Are there more ways to solve this and is there something else that I should be concerned with?
I'm currently developing a REST API along with a client (written in javascript), below I'll try to explain the methods used to protect the API against unauthorized access.
Make your REST API to require a Auth-Key header upon every request to the API, besides /api/authenticate.
/api/authenticate will take a username and a password (sent using POST), and return user information along side with the Auth-Key.
This Auth-Key is randomly generated after a call to /api/authenticate and stored in the backend users table with the specific user entry, a md5 hash of the remote ip + the user agent provided by the client.
On every request the value of Auth-Key, and the md5 sum mentioned, is searched for in users . If a valid user is found that has been active during the past N minutes the user will be granted access, if not: http return code 401.
In the REST client, first get the Auth-Key by posting to /api/authenticate, then store this value in a variable and send in on every future request.
If you want to stay true to the definition of a REST service then it should be stateless and not store any login (or other context specific) data on the server: http://en.wikipedia.org/wiki/Representational_state_transfer#Constraints
Your 2nd approach would fit this model
First decide what it is that you're protecting against:
Authentication? (Knowing who is requesting your service?)
Authorization? (Whether a given person can properly request a given service or not?)
I recommend that you provide hashed keys for your service. That way you can manage the key issue separately from the services. Or a client key and a secret, Amazon does this.

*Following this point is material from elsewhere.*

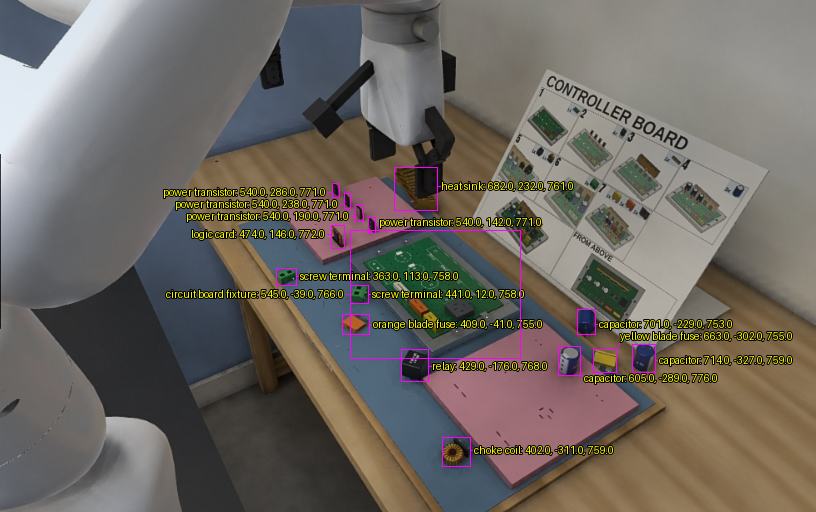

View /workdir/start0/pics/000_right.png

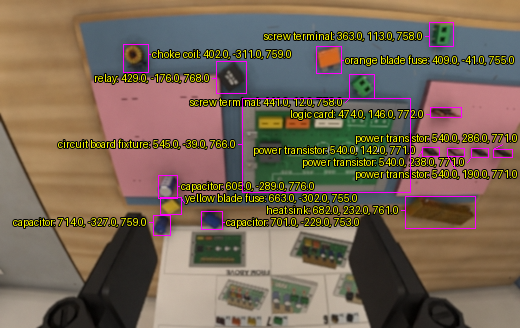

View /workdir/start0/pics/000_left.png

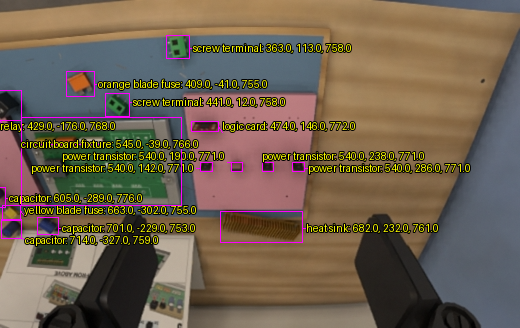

It is always easier for the client if you have a stateless protocol. And send everything through the parameters, cookies are a bother for the client too.
Remember that it is in your interest to make it as easy as possible for potential developers to use your service. A super secure service that no one uses is boring.
You can let clients choose the security level by giving them the choice of HTTP or SSL/HTTP endpoints to connect to. Client choice is a good thing.
Make users login by first sending credentials to a /login page with POST. The page sets a session cookie wherein the user is marked
as logged in, along with the permission level. On each following
request, I verify that the user is logged in and his/her permission
level. When the session expires, automatically or manually (logout,
the user will have to re-logon).
Temporarily save the credentials hashed locally and send the users credentials along every single request made by the user to verify the
credentials & permissions backend on a per-request basis.
Your first approach does not meat the statelessness constraint of REST. You cannot maintain client sessions on server side. This constraint makes REST highly scalable...
Your second solution is appropriate. The simplest way to use HTTP basic auth. You don't have to hash the password on client side. What you need is an encrypted connection. On server side you can have an [username, password] -> [identity, permissions] cache, so this solution is much faster and superior in every other way than having server side sessions.
By 3rd party (non-trusted) clients the authentication is more complex, I guess you don't need that part.
I'm no security-expert. I use the RESTful Play!-webframework and they do the following things to authenticate users.
The cookie is protected against manipulation. It is signed with a long secret key and is checked for each request. Just hashing it is not enough!
They recommend to set unique information the identify the user in the cookie. As the server should be the only one to manipulate the cookie, that's enough.
Don't put the password as credential in the cookie. If someone sniffs the cookie, not only the session can be hijacked, but also the complete account or even worse, other accounts with the same credentials.
If you want to protect the cookie against hijacking using https.